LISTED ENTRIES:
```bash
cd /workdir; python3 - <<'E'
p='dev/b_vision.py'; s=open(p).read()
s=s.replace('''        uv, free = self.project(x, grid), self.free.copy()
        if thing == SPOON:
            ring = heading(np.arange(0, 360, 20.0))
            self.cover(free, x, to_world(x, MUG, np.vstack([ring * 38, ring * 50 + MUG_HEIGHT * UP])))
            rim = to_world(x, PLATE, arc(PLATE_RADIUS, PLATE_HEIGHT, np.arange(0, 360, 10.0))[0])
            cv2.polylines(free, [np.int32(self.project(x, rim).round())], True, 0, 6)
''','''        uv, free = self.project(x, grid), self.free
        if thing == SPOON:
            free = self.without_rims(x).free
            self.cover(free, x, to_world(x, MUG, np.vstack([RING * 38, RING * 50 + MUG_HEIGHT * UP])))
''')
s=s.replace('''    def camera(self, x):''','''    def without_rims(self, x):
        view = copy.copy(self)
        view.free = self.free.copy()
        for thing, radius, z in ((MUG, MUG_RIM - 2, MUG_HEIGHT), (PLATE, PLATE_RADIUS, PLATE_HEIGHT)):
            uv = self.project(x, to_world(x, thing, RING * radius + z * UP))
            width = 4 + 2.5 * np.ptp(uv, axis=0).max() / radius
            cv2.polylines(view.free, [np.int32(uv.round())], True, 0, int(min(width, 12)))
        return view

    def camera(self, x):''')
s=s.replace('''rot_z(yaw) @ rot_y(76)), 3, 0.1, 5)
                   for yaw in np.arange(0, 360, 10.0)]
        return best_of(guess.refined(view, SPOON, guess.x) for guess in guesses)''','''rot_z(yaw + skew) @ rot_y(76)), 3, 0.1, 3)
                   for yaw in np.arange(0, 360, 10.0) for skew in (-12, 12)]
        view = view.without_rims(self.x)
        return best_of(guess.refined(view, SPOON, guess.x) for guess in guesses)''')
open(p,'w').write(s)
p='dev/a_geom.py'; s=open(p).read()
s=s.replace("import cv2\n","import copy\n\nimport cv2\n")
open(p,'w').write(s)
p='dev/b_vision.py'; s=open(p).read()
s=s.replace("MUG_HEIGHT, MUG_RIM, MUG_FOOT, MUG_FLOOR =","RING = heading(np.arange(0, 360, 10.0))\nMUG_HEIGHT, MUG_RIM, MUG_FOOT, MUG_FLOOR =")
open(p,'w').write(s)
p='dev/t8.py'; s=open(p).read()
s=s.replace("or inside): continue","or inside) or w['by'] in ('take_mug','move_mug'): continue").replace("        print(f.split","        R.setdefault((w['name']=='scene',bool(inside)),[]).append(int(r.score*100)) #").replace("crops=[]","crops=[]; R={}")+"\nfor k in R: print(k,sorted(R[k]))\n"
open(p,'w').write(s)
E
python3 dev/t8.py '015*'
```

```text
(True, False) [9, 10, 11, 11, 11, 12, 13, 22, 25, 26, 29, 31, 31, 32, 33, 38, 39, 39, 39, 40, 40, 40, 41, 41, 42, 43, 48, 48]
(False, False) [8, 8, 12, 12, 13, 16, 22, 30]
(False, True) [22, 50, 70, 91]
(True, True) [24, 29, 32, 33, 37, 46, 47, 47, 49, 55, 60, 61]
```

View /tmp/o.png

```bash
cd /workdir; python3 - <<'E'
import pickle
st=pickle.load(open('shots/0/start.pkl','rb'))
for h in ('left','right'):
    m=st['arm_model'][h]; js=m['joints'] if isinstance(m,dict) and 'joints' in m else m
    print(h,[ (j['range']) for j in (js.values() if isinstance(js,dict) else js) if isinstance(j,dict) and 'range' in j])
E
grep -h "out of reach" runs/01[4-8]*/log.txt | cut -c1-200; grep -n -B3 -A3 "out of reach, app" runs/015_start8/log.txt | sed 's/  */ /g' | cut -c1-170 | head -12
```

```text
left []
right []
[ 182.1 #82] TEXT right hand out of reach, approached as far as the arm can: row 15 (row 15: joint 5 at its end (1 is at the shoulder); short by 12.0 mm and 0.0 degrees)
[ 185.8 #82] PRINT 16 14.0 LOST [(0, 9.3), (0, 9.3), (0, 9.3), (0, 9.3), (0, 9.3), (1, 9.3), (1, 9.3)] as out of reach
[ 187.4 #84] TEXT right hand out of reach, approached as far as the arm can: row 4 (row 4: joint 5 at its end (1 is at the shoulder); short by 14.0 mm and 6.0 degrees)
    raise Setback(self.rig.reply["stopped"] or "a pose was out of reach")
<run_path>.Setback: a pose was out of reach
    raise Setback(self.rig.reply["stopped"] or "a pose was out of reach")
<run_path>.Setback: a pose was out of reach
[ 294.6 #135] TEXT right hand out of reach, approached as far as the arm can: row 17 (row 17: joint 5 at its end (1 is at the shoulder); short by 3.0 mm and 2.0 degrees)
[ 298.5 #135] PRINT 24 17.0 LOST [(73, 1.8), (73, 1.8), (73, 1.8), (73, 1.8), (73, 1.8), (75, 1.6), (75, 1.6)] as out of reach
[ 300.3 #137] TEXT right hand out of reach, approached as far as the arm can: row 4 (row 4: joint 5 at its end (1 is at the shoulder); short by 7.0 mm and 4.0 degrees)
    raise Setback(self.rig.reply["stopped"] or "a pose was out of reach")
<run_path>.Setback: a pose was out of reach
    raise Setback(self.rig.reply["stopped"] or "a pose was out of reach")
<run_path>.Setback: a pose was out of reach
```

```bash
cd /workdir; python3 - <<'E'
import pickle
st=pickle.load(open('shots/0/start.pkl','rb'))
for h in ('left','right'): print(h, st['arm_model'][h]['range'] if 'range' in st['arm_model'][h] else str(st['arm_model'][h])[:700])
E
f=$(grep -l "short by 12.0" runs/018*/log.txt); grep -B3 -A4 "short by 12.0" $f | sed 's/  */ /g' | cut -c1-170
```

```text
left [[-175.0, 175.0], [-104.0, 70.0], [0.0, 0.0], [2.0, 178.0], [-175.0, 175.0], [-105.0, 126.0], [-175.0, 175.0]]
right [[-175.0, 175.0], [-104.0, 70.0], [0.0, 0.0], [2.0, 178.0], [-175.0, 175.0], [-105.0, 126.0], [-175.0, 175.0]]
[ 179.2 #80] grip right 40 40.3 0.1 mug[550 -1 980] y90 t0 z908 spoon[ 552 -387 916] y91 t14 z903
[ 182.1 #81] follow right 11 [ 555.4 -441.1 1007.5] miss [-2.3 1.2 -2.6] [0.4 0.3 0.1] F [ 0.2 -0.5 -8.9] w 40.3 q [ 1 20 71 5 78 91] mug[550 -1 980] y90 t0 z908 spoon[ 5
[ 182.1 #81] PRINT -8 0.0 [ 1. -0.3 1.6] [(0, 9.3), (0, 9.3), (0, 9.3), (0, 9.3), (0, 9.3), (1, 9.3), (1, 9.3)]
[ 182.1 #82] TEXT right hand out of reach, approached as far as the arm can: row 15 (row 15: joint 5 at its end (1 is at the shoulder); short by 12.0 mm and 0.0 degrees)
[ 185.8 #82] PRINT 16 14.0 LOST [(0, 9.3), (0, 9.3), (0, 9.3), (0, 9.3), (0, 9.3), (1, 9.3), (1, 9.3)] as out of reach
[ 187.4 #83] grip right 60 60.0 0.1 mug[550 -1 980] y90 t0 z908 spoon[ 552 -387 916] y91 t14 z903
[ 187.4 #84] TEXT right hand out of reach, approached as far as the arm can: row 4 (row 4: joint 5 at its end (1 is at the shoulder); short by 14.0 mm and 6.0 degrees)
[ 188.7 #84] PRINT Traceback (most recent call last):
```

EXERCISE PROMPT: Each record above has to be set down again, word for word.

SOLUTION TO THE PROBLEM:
```bash
cd /workdir; python3 - <<'E'
p='dev/b_vision.py'; s=open(p).read()
s=s.replace('''        uv, free = self.project(x, grid), self.free.copy()
        if thing == SPOON:
            ring = heading(np.arange(0, 360, 20.0))
            self.cover(free, x, to_world(x, MUG, np.vstack([ring * 38, ring * 50 + MUG_HEIGHT * UP])))
            rim = to_world(x, PLATE, arc(PLATE_RADIUS, PLATE_HEIGHT, np.arange(0, 360, 10.0))[0])
            cv2.polylines(free, [np.int32(self.project(x, rim).round())], True, 0, 6)
''','''        uv, free = self.project(x, grid), self.free
        if thing == SPOON:
            free = self.without_rims(x).free
            self.cover(free, x, to_world(x, MUG, np.vstack([RING * 38, RING * 50 + MUG_HEIGHT * UP])))
''')
s=s.replace('''    def camera(self, x):''','''    def without_rims(self, x):
        view = copy.copy(self)
        view.free = self.free.copy()
        for thing, radius, z in ((MUG, MUG_RIM - 2, MUG_HEIGHT), (PLATE, PLATE_RADIUS, PLATE_HEIGHT)):
            uv = self.project(x, to_world(x, thing, RING * radius + z * UP))
            width = 4 + 2.5 * np.ptp(uv, axis=0).max() / radius
            cv2.polylines(view.free, [np.int32(uv.round())], True, 0, int(min(width, 12)))
        return view

    def camera(self, x):''')
s=s.replace('''rot_z(yaw) @ rot_y(76)), 3, 0.1, 5)
                   for yaw in np.arange(0, 360, 10.0)]
        return best_of(guess.refined(view, SPOON, guess.x) for guess in guesses)''','''rot_z(yaw + skew) @ rot_y(76)), 3, 0.1, 3)
                   for yaw in np.arange(0, 360, 10.0) for skew in (-12, 12)]
        view = view.without_rims(self.x)
        return best_of(guess.refined(view, SPOON, guess.x) for guess in guesses)''')
open(p,'w').write(s)
p='dev/a_geom.py'; s=open(p).read()
s=s.replace("import cv2\n","import copy\n\nimport cv2\n")
open(p,'w').write(s)
p='dev/b_vision.py'; s=open(p).read()
s=s.replace("MUG_HEIGHT, MUG_RIM, MUG_FOOT, MUG_FLOOR =","RING = heading(np.arange(0, 360, 10.0))\nMUG_HEIGHT, MUG_RIM, MUG_FOOT, MUG_FLOOR =")
open(p,'w').write(s)
p='dev/t8.py'; s=open(p).read()
s=s.replace("or inside): continue","or inside) or w['by'] in ('take_mug','move_mug'): continue").replace("        print(f.split","        R.setdefault((w['name']=='scene',bool(inside)),[]).append(int(r.score*100)) #").replace("crops=[]","crops=[]; R={}")+"\nfor k in R: print(k,sorted(R[k]))\n"
open(p,'w').write(s)
E
python3 dev/t8.py '015*'
```

```text
(True, False) [9, 10, 11, 11, 11, 12, 13, 22, 25, 26, 29, 31, 31, 32, 33, 38, 39, 39, 39, 40, 40, 40, 41, 41, 42, 43, 48, 48]
(False, False) [8, 8, 12, 12, 13, 16, 22, 30]
(False, True) [22, 50, 70, 91]
(True, True) [24, 29, 32, 33, 37, 46, 47, 47, 49, 55, 60, 61]
```

View /tmp/o.png

```bash
cd /workdir; python3 - <<'E'
import pickle
st=pickle.load(open('shots/0/start.pkl','rb'))
for h in ('left','right'):
    m=st['arm_model'][h]; js=m['joints'] if isinstance(m,dict) and 'joints' in m else m
    print(h,[ (j['range']) for j in (js.values() if isinstance(js,dict) else js) if isinstance(j,dict) and 'range' in j])
E
grep -h "out of reach" runs/01[4-8]*/log.txt | cut -c1-200; grep -n -B3 -A3 "out of reach, app" runs/015_start8/log.txt | sed 's/  */ /g' | cut -c1-170 | head -12
```

```text
left []
right []
[ 182.1 #82] TEXT right hand out of reach, approached as far as the arm can: row 15 (row 15: joint 5 at its end (1 is at the shoulder); short by 12.0 mm and 0.0 degrees)
[ 185.8 #82] PRINT 16 14.0 LOST [(0, 9.3), (0, 9.3), (0, 9.3), (0, 9.3), (0, 9.3), (1, 9.3), (1, 9.3)] as out of reach
[ 187.4 #84] TEXT right hand out of reach, approached as far as the arm can: row 4 (row 4: joint 5 at its end (1 is at the shoulder); short by 14.0 mm and 6.0 degrees)
    raise Setback(self.rig.reply["stopped"] or "a pose was out of reach")
<run_path>.Setback: a pose was out of reach
    raise Setback(self.rig.reply["stopped"] or "a pose was out of reach")
<run_path>.Setback: a pose was out of reach
[ 294.6 #135] TEXT right hand out of reach, approached as far as the arm can: row 17 (row 17: joint 5 at its end (1 is at the shoulder); short by 3.0 mm and 2.0 degrees)
[ 298.5 #135] PRINT 24 17.0 LOST [(73, 1.8), (73, 1.8), (73, 1.8), (73, 1.8), (73, 1.8), (75, 1.6), (75, 1.6)] as out of reach
[ 300.3 #137] TEXT right hand out of reach, approached as far as the arm can: row 4 (row 4: joint 5 at its end (1 is at the shoulder); short by 7.0 mm and 4.0 degrees)
    raise Setback(self.rig.reply["stopped"] or "a pose was out of reach")
<run_path>.Setback: a pose was out of reach
    raise Setback(self.rig.reply["stopped"] or "a pose was out of reach")
<run_path>.Setback: a pose was out of reach
```

```bash
cd /workdir; python3 - <<'E'
import pickle
st=pickle.load(open('shots/0/start.pkl','rb'))
for h in ('left','right'): print(h, st['arm_model'][h]['range'] if 'range' in st['arm_model'][h] else str(st['arm_model'][h])[:700])
E
f=$(grep -l "short by 12.0" runs/018*/log.txt); grep -B3 -A4 "short by 12.0" $f | sed 's/  */ /g' | cut -c1-170
```

```text
left [[-175.0, 175.0], [-104.0, 70.0], [0.0, 0.0], [2.0, 178.0], [-175.0, 175.0], [-105.0, 126.0], [-175.0, 175.0]]
right [[-175.0, 175.0], [-104.0, 70.0], [0.0, 0.0], [2.0, 178.0], [-175.0, 175.0], [-105.0, 126.0], [-175.0, 175.0]]
[ 179.2 #80] grip right 40 40.3 0.1 mug[550 -1 980] y90 t0 z908 spoon[ 552 -387 916] y91 t14 z903
[ 182.1 #81] follow right 11 [ 555.4 -441.1 1007.5] miss [-2.3 1.2 -2.6] [0.4 0.3 0.1] F [ 0.2 -0.5 -8.9] w 40.3 q [ 1 20 71 5 78 91] mug[550 -1 980] y90 t0 z908 spoon[ 5
[ 182.1 #81] PRINT -8 0.0 [ 1. -0.3 1.6] [(0, 9.3), (0, 9.3), (0, 9.3), (0, 9.3), (0, 9.3), (1, 9.3), (1, 9.3)]
[ 182.1 #82] TEXT right hand out of reach, approached as far as the arm can: row 15 (row 15: joint 5 at its end (1 is at the shoulder); short by 12.0 mm and 0.0 degrees)
[ 185.8 #82] PRINT 16 14.0 LOST [(0, 9.3), (0, 9.3), (0, 9.3), (0, 9.3), (0, 9.3), (1, 9.3), (1, 9.3)] as out of reach
[ 187.4 #83] grip right 60 60.0 0.1 mug[550 -1 980] y90 t0 z908 spoon[ 552 -387 916] y91 t14 z903
[ 187.4 #84] TEXT right hand out of reach, approached as far as the arm can: row 4 (row 4: joint 5 at its end (1 is at the shoulder); short by 14.0 mm and 6.0 degrees)
[ 188.7 #84] PRINT Traceback (most recent call last):
```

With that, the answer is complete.